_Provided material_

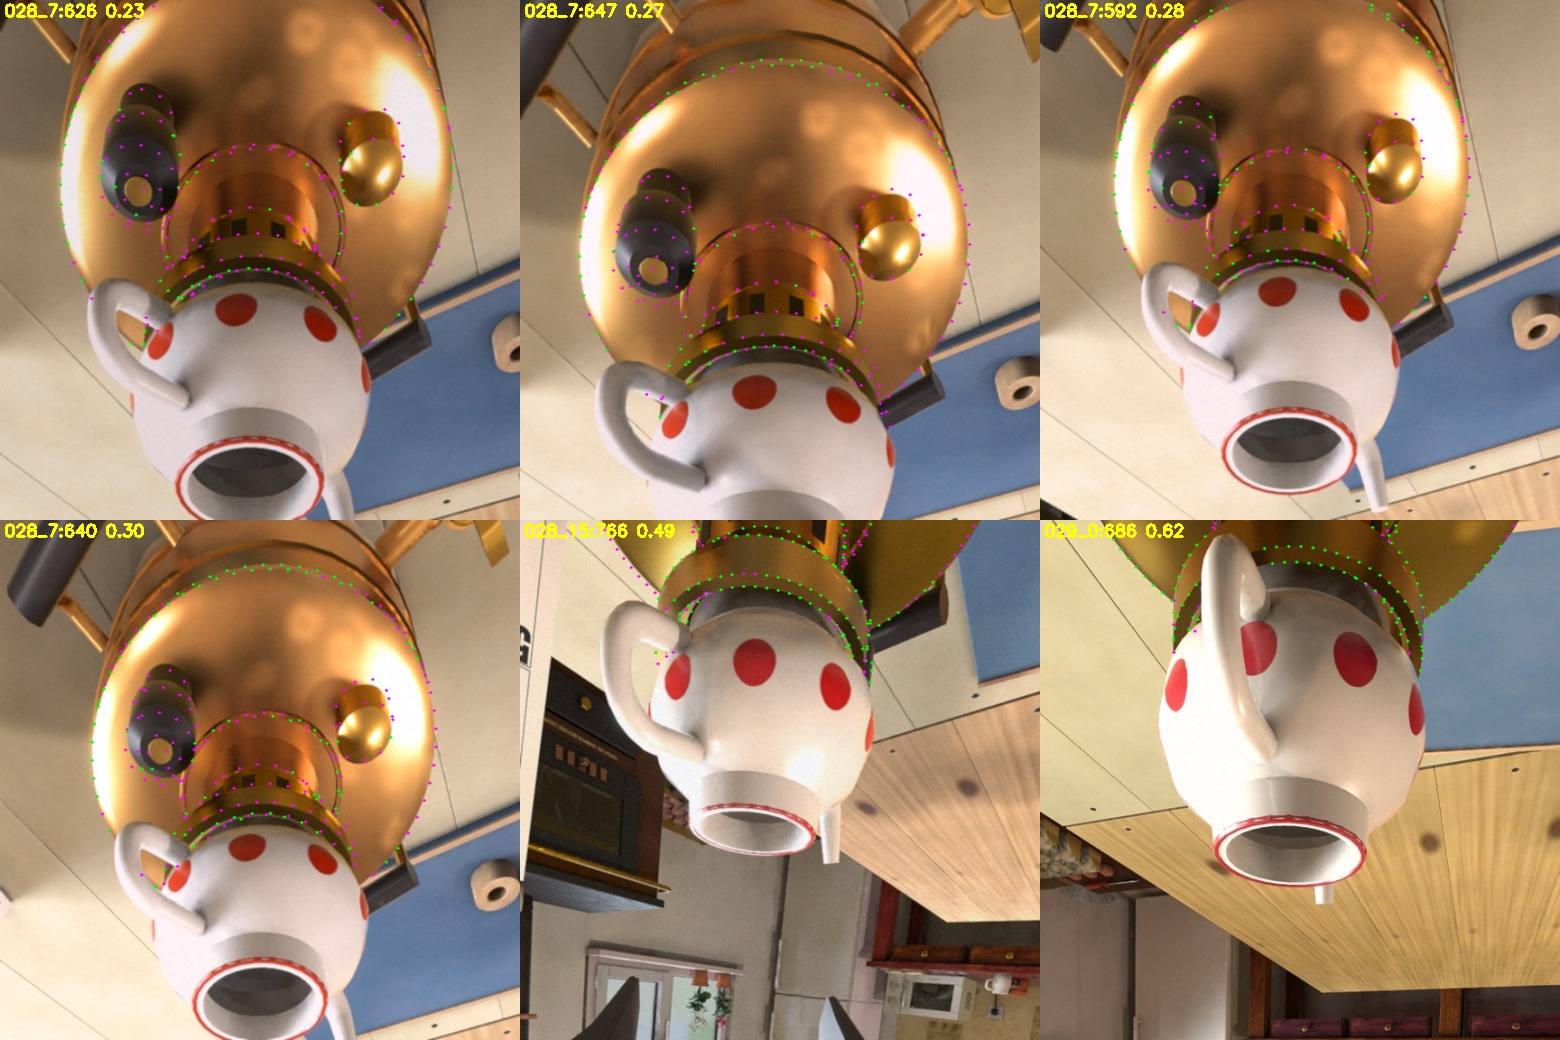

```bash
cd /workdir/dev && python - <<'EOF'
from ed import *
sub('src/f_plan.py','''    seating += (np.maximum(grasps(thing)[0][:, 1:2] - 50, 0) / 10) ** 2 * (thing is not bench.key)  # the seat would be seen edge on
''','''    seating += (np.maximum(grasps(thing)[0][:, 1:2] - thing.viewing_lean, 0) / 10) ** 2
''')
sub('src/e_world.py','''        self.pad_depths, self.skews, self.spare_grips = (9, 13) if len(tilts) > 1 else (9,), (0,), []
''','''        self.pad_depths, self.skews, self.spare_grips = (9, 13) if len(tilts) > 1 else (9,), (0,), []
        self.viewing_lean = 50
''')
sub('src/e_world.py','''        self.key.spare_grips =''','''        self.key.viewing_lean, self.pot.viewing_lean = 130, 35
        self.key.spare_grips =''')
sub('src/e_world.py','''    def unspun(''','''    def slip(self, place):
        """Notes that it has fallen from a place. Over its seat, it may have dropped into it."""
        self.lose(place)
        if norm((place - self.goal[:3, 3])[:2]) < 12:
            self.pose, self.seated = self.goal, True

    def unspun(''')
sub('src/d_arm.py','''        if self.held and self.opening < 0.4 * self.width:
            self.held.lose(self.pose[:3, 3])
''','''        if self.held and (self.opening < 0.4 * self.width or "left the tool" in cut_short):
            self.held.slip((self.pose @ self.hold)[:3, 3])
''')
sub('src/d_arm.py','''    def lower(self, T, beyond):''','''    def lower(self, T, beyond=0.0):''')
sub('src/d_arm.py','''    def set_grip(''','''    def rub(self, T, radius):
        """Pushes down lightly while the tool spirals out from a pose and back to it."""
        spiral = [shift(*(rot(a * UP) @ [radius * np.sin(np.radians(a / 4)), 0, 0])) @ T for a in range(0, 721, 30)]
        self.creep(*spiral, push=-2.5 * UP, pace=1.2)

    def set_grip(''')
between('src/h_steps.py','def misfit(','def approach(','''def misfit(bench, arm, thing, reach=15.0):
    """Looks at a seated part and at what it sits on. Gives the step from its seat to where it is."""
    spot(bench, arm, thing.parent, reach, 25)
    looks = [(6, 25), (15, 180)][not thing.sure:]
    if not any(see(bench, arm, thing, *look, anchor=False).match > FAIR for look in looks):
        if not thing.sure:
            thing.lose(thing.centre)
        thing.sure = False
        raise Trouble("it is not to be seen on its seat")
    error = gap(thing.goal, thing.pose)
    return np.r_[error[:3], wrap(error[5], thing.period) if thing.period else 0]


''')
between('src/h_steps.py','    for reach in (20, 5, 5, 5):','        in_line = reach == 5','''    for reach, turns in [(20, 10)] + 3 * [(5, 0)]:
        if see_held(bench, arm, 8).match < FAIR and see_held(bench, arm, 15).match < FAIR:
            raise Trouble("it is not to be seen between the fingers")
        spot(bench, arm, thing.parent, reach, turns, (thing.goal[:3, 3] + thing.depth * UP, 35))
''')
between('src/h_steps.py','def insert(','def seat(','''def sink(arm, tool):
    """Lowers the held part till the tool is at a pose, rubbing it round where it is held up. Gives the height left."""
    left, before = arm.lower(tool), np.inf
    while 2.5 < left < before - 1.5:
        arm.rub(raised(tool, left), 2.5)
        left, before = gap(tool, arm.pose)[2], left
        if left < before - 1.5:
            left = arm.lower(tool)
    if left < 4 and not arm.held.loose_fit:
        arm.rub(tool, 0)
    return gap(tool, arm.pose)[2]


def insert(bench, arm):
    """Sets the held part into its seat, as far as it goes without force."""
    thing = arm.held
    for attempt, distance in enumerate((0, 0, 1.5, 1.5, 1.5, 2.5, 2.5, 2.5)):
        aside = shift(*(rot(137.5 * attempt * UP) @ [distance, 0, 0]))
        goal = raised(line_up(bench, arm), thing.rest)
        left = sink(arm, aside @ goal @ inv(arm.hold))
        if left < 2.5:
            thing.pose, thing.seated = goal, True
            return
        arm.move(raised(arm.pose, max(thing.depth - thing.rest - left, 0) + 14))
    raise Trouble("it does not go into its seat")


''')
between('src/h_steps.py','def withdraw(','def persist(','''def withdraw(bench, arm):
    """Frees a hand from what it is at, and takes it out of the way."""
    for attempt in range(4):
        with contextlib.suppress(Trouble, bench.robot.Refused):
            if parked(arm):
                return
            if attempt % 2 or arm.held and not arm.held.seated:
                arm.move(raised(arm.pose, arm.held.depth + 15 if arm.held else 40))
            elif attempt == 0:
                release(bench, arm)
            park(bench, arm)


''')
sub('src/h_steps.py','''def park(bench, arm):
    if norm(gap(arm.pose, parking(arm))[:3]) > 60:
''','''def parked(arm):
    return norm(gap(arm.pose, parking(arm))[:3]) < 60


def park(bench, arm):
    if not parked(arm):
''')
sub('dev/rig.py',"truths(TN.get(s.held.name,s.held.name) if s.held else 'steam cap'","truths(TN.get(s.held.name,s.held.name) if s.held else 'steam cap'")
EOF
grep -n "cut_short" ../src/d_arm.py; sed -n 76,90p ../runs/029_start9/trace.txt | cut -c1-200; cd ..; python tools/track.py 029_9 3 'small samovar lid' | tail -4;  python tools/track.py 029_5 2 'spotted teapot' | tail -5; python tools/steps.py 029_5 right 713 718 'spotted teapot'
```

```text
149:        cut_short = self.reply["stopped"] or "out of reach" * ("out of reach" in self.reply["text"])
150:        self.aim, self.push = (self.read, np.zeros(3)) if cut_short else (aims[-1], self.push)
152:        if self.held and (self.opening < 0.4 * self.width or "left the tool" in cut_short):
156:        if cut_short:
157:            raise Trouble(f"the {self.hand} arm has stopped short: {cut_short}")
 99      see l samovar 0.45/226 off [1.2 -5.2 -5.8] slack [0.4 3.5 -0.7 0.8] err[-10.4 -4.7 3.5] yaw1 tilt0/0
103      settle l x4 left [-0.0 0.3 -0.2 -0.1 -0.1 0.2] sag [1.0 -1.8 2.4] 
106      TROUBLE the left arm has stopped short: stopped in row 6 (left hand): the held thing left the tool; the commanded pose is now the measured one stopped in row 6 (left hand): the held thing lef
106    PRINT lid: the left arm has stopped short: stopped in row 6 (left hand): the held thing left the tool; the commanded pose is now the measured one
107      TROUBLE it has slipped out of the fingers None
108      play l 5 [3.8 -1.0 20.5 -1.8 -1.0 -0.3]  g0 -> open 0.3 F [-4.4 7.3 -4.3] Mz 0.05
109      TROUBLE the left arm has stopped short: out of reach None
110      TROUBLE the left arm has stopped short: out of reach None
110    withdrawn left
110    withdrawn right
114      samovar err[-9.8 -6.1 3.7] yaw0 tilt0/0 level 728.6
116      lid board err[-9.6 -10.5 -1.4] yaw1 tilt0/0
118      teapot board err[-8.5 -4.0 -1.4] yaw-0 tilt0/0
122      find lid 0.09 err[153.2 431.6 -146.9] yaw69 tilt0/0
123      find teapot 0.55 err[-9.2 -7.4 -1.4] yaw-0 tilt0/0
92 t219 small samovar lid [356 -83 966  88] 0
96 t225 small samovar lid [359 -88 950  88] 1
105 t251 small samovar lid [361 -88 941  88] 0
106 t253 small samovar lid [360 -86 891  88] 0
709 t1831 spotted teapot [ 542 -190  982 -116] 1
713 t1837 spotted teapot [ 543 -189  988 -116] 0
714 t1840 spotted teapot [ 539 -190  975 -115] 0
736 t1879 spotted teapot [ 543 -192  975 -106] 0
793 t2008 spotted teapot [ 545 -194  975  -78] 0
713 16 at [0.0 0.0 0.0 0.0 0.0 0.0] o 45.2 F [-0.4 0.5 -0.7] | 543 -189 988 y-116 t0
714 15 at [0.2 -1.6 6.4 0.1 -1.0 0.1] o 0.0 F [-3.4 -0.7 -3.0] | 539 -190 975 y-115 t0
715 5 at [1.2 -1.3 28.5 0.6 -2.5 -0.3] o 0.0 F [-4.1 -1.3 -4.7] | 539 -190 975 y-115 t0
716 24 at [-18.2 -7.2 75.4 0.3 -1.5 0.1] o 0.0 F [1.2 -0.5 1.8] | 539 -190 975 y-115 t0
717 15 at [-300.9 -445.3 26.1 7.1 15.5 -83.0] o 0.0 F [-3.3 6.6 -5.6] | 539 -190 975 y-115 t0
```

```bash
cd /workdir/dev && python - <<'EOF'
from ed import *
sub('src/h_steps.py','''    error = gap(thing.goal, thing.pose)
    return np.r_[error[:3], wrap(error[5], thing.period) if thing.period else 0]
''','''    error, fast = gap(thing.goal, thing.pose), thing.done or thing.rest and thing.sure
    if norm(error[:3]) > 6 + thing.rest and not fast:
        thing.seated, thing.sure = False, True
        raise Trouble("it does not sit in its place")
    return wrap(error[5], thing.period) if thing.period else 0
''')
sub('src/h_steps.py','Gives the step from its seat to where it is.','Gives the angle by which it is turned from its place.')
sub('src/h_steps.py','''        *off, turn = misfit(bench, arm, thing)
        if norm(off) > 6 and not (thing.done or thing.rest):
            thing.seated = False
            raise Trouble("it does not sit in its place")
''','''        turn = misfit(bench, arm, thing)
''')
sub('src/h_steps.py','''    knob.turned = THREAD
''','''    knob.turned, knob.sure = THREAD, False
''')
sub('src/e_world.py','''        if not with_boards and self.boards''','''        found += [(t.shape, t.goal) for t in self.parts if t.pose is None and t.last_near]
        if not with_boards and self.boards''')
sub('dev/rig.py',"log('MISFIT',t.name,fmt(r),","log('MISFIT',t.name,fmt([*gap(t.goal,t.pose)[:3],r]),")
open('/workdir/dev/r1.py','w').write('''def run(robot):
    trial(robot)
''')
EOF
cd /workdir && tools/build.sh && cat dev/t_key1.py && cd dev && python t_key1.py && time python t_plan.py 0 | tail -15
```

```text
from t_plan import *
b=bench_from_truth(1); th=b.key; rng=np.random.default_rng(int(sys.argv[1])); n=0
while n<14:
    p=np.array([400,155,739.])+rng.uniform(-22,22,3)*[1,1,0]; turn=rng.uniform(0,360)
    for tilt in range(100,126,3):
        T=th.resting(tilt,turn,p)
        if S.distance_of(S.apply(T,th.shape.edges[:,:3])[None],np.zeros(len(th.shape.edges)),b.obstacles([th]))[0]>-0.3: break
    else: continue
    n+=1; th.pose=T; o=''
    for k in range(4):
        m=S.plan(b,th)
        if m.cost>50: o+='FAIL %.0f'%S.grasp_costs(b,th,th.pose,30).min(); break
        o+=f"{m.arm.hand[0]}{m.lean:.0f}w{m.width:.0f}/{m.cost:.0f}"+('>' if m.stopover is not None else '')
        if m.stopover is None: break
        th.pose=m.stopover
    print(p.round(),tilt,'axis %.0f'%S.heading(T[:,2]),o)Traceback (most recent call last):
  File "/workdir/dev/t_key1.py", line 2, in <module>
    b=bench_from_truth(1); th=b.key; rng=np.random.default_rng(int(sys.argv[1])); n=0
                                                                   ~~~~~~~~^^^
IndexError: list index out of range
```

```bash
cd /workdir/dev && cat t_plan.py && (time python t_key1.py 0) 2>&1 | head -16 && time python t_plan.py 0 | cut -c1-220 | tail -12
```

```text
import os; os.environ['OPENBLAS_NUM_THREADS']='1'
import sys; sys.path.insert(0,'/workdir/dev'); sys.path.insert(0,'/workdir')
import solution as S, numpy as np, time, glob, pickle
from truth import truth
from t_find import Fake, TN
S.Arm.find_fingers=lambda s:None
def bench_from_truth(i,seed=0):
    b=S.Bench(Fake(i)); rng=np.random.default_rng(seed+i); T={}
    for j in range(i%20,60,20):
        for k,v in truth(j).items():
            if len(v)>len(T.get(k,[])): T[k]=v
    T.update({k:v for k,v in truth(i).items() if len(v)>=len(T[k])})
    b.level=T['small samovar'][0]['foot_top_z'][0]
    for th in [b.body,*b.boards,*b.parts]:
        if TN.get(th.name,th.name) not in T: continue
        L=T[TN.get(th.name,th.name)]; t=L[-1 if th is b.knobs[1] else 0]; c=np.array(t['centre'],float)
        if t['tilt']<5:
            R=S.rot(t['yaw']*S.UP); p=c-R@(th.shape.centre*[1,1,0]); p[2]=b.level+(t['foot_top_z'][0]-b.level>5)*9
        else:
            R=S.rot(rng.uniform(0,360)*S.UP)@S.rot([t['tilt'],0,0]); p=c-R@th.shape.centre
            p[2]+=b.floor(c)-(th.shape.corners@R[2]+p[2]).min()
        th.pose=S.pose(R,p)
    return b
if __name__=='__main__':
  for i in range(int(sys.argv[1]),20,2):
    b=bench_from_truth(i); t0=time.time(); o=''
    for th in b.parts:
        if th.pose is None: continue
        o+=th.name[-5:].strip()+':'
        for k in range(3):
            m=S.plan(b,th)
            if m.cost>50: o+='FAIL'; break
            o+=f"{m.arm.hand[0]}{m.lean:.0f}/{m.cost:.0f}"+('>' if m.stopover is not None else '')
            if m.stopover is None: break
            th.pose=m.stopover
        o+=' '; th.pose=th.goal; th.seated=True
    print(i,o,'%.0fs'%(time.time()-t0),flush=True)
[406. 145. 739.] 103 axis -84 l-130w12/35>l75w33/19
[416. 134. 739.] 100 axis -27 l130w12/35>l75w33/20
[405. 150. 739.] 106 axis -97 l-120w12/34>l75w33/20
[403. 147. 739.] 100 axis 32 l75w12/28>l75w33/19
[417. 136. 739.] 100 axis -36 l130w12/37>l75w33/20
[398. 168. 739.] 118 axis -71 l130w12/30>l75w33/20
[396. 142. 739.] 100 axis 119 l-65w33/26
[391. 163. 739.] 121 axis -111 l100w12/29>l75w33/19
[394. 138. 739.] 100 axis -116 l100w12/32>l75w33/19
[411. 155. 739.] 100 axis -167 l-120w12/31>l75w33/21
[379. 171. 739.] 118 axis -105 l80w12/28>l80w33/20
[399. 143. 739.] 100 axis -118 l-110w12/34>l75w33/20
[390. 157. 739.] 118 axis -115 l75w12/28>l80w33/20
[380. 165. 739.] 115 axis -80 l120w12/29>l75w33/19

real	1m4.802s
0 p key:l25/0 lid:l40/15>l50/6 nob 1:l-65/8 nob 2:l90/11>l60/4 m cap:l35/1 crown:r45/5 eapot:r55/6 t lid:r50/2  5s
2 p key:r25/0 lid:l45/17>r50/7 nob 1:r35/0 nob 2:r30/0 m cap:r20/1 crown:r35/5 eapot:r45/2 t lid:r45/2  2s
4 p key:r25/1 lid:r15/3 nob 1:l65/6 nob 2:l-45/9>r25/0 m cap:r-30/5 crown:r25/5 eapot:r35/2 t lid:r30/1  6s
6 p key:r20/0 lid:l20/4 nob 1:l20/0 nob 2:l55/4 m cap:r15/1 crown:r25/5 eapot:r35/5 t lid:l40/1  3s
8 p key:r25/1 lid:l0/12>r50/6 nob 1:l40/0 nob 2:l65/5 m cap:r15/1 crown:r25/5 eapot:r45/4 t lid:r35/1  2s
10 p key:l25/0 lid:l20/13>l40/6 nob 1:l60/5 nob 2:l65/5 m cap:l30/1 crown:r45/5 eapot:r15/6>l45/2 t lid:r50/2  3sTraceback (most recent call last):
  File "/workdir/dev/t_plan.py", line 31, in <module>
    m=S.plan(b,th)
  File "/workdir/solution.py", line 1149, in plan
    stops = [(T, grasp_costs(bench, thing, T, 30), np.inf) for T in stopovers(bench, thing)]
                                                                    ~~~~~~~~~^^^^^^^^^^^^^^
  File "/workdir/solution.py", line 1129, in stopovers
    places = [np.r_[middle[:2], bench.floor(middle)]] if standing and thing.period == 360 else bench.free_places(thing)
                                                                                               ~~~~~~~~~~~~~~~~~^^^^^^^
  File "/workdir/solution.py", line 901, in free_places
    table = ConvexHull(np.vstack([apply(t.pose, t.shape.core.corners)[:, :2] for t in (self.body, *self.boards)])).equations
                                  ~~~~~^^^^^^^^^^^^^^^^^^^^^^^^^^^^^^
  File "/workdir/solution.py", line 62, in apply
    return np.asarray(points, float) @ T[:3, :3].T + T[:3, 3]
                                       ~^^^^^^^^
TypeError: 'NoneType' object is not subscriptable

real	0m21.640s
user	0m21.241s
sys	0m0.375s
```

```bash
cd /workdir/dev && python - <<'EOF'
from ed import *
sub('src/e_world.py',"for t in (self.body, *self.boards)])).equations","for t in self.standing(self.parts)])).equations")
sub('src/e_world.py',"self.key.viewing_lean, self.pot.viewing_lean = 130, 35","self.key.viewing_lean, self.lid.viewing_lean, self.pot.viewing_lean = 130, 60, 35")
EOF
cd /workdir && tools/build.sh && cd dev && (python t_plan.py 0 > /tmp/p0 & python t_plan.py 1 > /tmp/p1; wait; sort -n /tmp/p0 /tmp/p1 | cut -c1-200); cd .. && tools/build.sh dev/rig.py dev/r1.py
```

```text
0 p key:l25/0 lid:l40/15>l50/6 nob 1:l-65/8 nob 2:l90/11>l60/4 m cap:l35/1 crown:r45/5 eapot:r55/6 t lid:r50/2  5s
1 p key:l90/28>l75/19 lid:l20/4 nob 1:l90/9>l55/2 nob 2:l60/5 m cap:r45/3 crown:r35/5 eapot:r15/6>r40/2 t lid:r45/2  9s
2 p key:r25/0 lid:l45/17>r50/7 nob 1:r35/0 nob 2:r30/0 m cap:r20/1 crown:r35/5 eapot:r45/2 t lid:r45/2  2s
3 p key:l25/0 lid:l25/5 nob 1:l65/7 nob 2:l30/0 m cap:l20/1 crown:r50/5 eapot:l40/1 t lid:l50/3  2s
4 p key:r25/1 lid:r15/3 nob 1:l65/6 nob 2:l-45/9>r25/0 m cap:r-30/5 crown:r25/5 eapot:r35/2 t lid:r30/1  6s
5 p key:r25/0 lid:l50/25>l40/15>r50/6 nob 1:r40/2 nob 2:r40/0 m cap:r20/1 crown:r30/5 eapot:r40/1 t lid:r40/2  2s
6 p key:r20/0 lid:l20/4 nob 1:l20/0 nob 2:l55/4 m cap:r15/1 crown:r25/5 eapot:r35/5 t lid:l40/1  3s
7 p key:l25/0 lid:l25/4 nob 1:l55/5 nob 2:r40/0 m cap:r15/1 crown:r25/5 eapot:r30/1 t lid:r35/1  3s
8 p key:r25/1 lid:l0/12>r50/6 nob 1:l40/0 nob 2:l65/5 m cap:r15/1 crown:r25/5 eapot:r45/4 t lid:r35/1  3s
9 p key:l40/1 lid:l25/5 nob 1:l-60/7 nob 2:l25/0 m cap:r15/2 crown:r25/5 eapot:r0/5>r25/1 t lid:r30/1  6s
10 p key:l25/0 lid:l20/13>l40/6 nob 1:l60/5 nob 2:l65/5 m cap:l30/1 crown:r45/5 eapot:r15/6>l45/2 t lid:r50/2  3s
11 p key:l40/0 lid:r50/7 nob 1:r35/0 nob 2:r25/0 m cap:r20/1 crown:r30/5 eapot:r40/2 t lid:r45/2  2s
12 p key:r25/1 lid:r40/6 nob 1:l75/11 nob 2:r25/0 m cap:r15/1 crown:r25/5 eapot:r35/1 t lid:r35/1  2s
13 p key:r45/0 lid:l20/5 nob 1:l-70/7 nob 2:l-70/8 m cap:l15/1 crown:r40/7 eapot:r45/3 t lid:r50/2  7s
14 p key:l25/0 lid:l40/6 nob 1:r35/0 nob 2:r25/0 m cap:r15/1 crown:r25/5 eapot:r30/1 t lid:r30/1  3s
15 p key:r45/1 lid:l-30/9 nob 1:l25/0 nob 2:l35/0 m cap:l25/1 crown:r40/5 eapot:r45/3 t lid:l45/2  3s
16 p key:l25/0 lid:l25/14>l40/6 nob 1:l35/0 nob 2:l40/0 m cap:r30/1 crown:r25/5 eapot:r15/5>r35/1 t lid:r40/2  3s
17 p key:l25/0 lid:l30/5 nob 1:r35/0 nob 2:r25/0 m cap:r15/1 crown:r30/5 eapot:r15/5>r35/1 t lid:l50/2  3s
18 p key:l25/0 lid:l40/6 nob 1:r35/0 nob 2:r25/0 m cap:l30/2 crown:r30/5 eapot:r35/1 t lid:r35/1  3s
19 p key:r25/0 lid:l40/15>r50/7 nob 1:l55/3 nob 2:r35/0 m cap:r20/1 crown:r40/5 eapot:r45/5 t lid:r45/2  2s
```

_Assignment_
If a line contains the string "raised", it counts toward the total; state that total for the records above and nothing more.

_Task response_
4